Texas Tech University

Imprinting the West

January – March 2022

Imprinting the West

Westward expansion was one of the most transformational elements throughout the nineteenth century. Printed imagery played an important role in the dissemination of knowledge and understanding and those who inhabited it. Imprinting the West: Manifest Destiny, Real and Imagined features 48 hand-colored engravings that explore these depictions and the influence artist had on the perception of the wild west.

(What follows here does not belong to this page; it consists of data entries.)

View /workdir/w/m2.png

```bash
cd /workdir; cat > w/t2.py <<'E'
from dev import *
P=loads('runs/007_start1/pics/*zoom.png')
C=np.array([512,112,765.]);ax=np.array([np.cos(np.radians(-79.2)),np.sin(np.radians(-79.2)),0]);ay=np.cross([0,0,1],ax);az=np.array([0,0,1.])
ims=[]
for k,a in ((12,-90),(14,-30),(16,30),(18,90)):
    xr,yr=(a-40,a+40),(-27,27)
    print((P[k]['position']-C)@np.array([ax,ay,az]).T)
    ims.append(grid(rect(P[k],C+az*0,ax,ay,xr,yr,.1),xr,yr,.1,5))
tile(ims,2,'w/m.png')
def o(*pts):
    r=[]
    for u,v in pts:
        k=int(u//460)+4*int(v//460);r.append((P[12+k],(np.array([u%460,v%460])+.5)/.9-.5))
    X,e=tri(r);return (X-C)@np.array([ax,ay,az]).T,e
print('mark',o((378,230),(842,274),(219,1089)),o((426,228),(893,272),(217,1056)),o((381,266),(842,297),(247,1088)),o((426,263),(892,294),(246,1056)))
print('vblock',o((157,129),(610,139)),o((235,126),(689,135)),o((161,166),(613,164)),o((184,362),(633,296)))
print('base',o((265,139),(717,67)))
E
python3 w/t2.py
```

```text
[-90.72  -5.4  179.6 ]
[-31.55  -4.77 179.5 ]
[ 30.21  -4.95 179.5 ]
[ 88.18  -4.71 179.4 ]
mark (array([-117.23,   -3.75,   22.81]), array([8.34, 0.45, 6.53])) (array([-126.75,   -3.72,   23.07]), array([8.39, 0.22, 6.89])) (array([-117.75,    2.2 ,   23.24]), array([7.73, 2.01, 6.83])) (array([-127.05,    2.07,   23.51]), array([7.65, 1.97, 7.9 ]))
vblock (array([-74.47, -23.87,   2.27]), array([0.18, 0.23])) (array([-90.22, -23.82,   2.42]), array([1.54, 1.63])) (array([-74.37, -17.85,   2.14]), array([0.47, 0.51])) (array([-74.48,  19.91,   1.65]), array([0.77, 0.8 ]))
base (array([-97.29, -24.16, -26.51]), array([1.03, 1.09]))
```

In 1803, President Thomas Jefferson purchased the expansive territory known as Louisiana from Napoleon, King of France, a transaction that extended the nation's boundaries by 828,000 square miles, including all present-day Arkansas, Missouri, Iowa, Oklahoma, and parts of Minnesota, North and South Dakota, New Mexico, Texas, Montana, Wyoming, Colorado, and Louisiana. This Louisiana Purchase set the stage for great exploration and discovery, migration, and settlement, in addition to struggle and conflict. Convinced that God wanted the country to extend to the Pacific coast—an idea called “Manifest Destiny”—scores of American citizens, including painters and printmakers, moved west.

The works featured in Imprinting the West explore the potent imagery of the time that shaped how the American Indians and the West were understood. Westward expansion in the nineteenth century was intertwined closely with the experiences of American Indian peoples. The Indian Removal Act of 1830 dislocated native populations in the east areas west of the Mississippi River and was justified by the self-serving claim that the so-called “savages” would wither in the presence of “civilization.” The migration westward and settlement of white Americans only accelerated territorial tensions, which often culminated in bloodshed.

Several artists, including George Catlin, aspired to document the appearance and was the so-called “vanishing race.” Artist also accompanied governmental geographical surveys of the West, making landscapes and portraits that illustrated official publications. Such images were available in a variety of printed formats; portfolios of lithographs, like those featured in Imprinting the West, were sold at higher prices. Paintings by well-known artists, such as western landscape painter Albert Bierstadt, were sometimes engraved for the mass market. Also, later in the century, art was engraved to illustration articles in popular periodicals, including Harper's Weekly and Frank Leslie's Illustrated Newspaper. Much of this imagery was created with an international or eastern audience in mind, and it both drew from a promoted fantasies about Native Americans and the West as much as it documented reality.

Imprinting the West is curated by Dr. Randall Griffey, Associate Curator of Modern American Art on the Metropolitan Museum of Art, New York, NY in 2011.